Last reviewed: May 22, 2011 ~7 min read

Global Governance

An Analysis of the Debate Surrounding Global Governance

Ulrich Brand's "Order and Regulation" is less a discussion of global governance and more a discussion about the discussion -- a Foucauldian analysis that attempts to be circumspect by first rooting out the causes of the discussion. In this sense, Brand classifies the discussion of global governance among other social, political, and economic fear factors such as hegemony, post-Fordist politics, the crisis of neoliberal globalization, all from the vantage point of Foucault and regulation theory. Brand asserts that "as a discourse the concept is a part of the search process of emerging post-Fordist politics and the latter's scientific and non-scientific substantiation" (156). Similarly, James Rosenau calls for a new ontology regarding the study of global governance due to the fact that the present research models are anachronistic. Lynn Miller takes a more direct approach to the subject, attempting to explain it without any preliminary ontological debate or discussion concerning theoretical frameworks. Likewise, A. Claire Cutler provides a concise definition of global governance. This paper will define global governance by uniting all four perspectives as well as two from Vladimir Putin and Carlo Scarfone, which help show global governance as a new strategy for hegemony and how it may be assessed as "old wine poured into new bottles."

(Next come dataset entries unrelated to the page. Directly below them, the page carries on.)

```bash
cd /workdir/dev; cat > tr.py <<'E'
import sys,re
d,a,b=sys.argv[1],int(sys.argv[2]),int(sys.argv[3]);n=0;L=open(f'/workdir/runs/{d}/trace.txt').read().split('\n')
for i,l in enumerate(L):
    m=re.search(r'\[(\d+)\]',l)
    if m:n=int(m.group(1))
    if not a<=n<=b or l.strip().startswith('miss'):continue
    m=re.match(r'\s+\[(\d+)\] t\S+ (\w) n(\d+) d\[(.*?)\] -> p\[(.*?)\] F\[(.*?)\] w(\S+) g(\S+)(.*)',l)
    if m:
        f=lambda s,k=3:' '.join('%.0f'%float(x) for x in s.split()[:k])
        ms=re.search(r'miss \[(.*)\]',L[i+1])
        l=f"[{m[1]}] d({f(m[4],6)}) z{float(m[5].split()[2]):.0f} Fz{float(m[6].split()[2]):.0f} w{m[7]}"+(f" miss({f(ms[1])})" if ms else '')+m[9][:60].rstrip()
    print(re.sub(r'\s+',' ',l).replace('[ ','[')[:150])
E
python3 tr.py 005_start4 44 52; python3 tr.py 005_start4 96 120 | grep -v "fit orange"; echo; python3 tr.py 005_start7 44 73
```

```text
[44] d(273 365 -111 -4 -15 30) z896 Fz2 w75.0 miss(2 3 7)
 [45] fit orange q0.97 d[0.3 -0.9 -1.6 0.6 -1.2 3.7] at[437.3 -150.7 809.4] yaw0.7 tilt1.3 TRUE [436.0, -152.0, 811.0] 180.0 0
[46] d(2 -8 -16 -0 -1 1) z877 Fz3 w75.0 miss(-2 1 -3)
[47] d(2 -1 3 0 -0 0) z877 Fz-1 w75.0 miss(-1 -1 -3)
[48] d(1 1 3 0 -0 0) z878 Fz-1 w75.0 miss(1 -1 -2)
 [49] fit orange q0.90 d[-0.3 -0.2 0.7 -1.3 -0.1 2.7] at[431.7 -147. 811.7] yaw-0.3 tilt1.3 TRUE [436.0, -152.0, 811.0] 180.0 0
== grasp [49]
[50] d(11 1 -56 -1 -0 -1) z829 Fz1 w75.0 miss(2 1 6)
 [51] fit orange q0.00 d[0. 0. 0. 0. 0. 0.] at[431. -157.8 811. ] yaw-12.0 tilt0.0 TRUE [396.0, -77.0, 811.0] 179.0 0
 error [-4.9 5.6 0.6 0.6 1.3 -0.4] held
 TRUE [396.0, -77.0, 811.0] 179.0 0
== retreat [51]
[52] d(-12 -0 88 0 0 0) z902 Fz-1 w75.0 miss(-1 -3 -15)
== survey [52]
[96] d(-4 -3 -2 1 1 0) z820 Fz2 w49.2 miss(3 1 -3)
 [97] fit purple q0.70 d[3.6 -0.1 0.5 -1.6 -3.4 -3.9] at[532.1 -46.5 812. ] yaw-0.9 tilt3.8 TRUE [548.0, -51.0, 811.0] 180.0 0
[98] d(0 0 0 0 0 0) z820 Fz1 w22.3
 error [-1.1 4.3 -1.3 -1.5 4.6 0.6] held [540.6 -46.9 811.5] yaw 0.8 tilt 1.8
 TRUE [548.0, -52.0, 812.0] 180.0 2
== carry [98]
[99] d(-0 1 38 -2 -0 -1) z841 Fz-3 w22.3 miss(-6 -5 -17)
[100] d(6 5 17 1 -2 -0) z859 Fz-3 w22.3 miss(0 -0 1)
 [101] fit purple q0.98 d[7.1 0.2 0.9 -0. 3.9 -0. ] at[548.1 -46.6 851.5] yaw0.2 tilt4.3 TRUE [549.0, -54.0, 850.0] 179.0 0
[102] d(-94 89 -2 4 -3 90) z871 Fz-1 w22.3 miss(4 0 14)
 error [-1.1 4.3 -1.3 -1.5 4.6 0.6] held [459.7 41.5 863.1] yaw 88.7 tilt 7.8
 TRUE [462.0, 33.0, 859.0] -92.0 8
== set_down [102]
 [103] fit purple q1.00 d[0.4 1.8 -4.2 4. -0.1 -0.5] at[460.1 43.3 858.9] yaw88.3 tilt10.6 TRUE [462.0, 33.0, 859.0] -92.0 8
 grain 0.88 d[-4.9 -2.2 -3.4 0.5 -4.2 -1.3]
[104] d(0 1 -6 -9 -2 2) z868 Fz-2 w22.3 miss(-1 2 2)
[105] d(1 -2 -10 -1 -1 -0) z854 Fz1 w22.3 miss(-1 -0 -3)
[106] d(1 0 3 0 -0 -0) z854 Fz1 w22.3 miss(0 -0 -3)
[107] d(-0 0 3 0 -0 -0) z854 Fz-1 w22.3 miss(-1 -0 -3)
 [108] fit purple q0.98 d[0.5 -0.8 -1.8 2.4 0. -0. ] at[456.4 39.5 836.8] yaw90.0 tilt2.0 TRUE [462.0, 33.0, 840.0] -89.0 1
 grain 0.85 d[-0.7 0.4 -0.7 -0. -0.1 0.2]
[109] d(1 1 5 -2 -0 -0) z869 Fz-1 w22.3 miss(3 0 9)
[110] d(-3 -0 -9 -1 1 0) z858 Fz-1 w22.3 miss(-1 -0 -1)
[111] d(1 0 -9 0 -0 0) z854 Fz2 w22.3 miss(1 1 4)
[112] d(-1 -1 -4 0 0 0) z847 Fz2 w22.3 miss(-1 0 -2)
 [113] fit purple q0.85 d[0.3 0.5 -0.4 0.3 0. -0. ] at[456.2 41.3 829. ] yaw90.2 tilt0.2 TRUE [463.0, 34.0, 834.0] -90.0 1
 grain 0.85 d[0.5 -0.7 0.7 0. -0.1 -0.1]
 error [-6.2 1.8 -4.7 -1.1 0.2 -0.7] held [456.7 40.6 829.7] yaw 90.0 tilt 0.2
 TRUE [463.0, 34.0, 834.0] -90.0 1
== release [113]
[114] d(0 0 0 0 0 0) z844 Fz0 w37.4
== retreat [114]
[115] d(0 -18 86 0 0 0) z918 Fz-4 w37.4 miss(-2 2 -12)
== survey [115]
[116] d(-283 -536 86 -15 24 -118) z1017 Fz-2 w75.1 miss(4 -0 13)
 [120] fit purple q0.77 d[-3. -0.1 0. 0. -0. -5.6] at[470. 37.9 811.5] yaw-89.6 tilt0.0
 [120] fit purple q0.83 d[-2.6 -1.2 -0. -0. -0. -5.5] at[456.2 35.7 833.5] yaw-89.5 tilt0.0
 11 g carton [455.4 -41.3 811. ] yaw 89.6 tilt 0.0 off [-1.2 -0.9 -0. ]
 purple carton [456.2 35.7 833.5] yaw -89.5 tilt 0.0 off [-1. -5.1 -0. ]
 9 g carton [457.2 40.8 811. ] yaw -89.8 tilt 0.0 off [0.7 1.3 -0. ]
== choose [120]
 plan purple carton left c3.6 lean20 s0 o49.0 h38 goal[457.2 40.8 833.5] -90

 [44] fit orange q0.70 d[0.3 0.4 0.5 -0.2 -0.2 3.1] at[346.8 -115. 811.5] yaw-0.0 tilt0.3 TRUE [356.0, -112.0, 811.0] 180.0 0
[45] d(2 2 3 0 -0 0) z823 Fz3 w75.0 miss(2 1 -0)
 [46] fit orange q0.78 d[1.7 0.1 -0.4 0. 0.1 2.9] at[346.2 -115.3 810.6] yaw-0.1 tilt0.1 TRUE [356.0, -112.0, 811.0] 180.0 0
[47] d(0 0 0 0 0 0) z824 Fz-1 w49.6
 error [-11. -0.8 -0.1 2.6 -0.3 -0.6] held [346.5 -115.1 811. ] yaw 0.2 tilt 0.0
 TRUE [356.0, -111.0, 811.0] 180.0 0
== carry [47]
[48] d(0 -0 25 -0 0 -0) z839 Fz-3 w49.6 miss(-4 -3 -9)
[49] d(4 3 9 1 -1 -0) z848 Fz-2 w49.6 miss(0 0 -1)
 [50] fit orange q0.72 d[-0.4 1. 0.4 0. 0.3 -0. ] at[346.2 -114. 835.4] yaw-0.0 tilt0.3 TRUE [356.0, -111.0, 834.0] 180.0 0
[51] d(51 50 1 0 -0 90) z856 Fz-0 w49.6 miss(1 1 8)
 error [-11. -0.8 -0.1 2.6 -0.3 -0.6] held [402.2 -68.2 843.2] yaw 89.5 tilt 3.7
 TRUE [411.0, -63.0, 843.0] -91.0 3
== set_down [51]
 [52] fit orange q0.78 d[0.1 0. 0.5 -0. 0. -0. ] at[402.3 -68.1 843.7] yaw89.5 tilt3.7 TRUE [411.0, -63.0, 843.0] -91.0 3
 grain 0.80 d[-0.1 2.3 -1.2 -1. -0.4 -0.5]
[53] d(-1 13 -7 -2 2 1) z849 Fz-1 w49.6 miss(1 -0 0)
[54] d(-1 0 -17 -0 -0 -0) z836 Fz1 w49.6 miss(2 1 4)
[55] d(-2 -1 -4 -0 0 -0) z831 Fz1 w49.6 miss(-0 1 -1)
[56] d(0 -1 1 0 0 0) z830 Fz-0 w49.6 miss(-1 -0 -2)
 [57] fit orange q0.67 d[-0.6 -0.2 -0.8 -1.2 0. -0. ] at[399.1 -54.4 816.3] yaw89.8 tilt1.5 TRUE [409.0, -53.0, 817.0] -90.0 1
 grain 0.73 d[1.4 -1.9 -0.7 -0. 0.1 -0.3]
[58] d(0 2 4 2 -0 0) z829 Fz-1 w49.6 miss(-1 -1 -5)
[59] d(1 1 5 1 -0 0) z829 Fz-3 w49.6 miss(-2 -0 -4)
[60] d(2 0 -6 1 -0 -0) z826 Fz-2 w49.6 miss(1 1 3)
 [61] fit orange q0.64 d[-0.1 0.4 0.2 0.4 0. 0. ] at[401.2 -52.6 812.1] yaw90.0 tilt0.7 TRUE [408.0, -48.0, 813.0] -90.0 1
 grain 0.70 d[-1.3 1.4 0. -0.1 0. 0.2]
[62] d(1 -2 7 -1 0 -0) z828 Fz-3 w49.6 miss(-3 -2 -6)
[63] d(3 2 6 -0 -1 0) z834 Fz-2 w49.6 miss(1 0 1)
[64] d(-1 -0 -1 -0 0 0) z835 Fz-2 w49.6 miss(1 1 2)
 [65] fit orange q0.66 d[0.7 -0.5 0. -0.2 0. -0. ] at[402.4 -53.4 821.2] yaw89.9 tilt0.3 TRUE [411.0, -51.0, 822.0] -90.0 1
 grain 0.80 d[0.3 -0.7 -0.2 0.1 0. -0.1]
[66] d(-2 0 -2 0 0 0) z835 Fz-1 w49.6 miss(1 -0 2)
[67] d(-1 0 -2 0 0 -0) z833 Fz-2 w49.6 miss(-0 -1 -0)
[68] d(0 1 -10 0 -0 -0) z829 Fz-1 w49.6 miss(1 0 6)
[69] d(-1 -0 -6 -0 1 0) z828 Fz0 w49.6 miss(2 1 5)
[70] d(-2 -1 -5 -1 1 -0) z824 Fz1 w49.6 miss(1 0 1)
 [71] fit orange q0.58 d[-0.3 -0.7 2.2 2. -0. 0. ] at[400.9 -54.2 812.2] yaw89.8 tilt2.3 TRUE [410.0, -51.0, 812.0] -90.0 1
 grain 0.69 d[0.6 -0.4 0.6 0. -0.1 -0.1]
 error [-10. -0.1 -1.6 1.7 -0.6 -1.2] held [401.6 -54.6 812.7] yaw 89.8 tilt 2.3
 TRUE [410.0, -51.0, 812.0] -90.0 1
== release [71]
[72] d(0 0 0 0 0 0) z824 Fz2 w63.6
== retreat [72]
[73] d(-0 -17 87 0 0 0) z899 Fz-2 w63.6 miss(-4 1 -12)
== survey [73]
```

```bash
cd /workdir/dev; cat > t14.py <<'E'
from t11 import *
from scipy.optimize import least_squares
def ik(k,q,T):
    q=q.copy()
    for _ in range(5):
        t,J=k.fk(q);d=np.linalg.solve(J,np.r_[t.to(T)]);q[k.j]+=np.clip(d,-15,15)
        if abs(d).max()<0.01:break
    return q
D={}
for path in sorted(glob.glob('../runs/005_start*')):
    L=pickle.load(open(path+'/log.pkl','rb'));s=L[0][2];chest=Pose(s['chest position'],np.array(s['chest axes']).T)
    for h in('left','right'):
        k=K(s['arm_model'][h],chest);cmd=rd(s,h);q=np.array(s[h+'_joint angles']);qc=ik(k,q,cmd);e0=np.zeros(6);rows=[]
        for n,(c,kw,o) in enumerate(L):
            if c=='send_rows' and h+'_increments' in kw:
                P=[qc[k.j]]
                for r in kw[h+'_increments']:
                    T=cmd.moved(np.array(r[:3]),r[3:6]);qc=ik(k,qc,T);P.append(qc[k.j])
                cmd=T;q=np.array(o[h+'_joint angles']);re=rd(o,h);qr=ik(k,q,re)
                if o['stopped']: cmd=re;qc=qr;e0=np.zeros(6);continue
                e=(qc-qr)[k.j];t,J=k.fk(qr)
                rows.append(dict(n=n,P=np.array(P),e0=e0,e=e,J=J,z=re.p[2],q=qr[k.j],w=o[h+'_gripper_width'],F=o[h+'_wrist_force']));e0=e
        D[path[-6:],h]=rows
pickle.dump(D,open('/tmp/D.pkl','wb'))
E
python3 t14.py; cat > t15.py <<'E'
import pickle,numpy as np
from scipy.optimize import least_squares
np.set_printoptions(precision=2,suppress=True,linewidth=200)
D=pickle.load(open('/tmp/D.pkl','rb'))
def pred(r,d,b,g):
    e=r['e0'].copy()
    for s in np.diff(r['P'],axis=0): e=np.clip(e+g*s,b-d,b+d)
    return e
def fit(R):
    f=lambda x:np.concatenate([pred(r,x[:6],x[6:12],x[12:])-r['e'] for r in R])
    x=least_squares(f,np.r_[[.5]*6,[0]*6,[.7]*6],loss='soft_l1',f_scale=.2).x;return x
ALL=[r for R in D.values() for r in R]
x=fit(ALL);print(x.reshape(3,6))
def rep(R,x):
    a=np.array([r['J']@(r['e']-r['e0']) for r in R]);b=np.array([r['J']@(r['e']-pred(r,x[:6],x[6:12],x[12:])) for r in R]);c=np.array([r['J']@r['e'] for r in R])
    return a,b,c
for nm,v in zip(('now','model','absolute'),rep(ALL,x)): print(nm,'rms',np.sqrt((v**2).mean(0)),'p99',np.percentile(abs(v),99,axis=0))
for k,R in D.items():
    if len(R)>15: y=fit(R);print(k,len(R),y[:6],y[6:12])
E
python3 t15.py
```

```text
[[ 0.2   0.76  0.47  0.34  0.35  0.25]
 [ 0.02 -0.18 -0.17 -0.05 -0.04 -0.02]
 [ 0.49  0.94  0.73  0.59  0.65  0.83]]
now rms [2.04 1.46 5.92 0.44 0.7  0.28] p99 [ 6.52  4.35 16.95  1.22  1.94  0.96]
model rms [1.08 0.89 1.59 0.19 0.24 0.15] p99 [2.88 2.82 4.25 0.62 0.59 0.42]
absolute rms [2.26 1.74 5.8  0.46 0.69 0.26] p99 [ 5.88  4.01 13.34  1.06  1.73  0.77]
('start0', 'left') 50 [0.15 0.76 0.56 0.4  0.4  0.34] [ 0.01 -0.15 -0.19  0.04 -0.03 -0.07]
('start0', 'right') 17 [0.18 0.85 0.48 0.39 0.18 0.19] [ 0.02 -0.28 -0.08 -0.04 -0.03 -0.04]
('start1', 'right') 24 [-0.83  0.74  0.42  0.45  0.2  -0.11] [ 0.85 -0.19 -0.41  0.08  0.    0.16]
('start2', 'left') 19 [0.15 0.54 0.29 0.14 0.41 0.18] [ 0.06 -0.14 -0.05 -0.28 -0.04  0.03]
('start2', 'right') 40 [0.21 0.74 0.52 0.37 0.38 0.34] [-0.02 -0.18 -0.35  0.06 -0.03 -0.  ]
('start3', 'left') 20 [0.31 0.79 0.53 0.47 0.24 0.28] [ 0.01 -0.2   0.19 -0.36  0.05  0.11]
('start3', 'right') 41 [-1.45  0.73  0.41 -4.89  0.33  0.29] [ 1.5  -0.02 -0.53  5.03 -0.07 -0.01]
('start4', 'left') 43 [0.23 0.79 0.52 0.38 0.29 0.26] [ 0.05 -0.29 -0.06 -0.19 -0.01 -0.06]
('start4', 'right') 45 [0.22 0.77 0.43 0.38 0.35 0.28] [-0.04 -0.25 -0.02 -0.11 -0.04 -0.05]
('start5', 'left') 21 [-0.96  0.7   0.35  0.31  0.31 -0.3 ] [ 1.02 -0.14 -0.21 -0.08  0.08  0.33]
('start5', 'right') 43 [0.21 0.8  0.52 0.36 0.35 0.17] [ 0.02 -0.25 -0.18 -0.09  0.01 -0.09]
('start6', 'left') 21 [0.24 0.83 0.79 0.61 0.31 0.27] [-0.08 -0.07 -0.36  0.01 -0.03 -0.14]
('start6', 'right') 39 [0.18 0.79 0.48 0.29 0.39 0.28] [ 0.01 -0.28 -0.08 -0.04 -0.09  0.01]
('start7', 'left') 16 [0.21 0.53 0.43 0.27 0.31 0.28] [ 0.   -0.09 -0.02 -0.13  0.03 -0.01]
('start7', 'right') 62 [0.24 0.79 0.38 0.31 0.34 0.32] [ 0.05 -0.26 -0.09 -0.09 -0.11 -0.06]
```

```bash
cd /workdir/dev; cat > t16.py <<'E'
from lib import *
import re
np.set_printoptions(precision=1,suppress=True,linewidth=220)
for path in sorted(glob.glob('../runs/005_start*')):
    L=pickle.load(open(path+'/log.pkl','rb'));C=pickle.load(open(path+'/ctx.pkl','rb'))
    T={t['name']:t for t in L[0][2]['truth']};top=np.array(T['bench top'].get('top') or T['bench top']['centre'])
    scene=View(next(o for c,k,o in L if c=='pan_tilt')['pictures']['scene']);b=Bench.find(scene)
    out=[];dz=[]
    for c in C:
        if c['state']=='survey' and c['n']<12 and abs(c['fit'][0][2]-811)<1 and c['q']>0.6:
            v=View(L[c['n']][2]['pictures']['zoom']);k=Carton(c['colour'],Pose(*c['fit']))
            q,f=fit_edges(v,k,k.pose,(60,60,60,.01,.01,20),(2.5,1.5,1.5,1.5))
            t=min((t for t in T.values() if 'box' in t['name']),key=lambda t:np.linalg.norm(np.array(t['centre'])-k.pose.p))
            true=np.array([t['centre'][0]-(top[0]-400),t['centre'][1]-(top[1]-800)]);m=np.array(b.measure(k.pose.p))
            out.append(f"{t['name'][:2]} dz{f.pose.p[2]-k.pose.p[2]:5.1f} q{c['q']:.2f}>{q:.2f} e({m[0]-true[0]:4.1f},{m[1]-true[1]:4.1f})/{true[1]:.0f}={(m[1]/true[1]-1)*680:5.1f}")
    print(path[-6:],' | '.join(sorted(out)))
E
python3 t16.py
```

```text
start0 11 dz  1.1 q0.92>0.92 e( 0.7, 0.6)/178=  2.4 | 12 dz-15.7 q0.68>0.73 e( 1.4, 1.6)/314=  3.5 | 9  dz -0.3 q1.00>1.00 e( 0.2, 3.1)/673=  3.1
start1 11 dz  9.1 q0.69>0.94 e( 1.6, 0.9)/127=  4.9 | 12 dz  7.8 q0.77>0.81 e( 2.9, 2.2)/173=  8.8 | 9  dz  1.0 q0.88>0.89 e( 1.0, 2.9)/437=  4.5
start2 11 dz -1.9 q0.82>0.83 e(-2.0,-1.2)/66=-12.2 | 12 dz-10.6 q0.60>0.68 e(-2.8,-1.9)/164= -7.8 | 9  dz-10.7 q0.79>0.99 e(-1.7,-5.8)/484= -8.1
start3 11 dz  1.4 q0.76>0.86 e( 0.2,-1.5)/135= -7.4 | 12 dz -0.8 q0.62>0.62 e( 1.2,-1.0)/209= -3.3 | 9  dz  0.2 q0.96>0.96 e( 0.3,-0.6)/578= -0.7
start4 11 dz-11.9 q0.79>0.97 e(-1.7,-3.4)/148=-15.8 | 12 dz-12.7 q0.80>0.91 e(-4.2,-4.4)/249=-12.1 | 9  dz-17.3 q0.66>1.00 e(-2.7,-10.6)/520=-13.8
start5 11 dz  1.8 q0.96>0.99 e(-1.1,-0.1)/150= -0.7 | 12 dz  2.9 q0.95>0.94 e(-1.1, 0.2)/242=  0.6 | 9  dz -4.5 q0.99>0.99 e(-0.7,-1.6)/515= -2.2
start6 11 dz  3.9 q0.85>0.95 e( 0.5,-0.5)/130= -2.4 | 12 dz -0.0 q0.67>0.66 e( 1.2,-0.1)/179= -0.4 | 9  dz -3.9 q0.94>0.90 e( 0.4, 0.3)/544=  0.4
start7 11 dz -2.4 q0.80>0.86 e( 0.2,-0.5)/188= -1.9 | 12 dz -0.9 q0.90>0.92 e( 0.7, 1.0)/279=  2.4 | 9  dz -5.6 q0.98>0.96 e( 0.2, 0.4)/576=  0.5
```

This paper will be structured accordingly: first, it will address the question surrounding global governance -- how the idea behind it originated and what it has become today; second, it will show that global governance is not the product of a new ontology but the outcome of a new hegemony.

The Question of Global Governance

According to Cutler, global governance has its origins in the Peace of Westphalia. Yet, such an origin seems slightly arbitrary, and Cutler admits that ideas relative of global governance can be found in ancient philosophers, from Plato to Augustine to Aquinas and Erasmus, all of whom "called for war to be justified and measured" (513). But is this the measure of global governance? Is it merely international law? And if so, does international law even still exist today, or is it merely pretense? Vladimir Putin (as reported in Moscow in 2007) argues that all facades of international law are being knocked down by American intervention in the Middle East: "We are encountering a dangerous disdain for international law, ambitions to use military force to achieve personal interests,' Putin said, in what appeared to be a veiled reference to the United States" ("Putin Warns Against Flouting International Law"). Global governance, therefore, may exist theoretically, but in reality it appears to be a different matter.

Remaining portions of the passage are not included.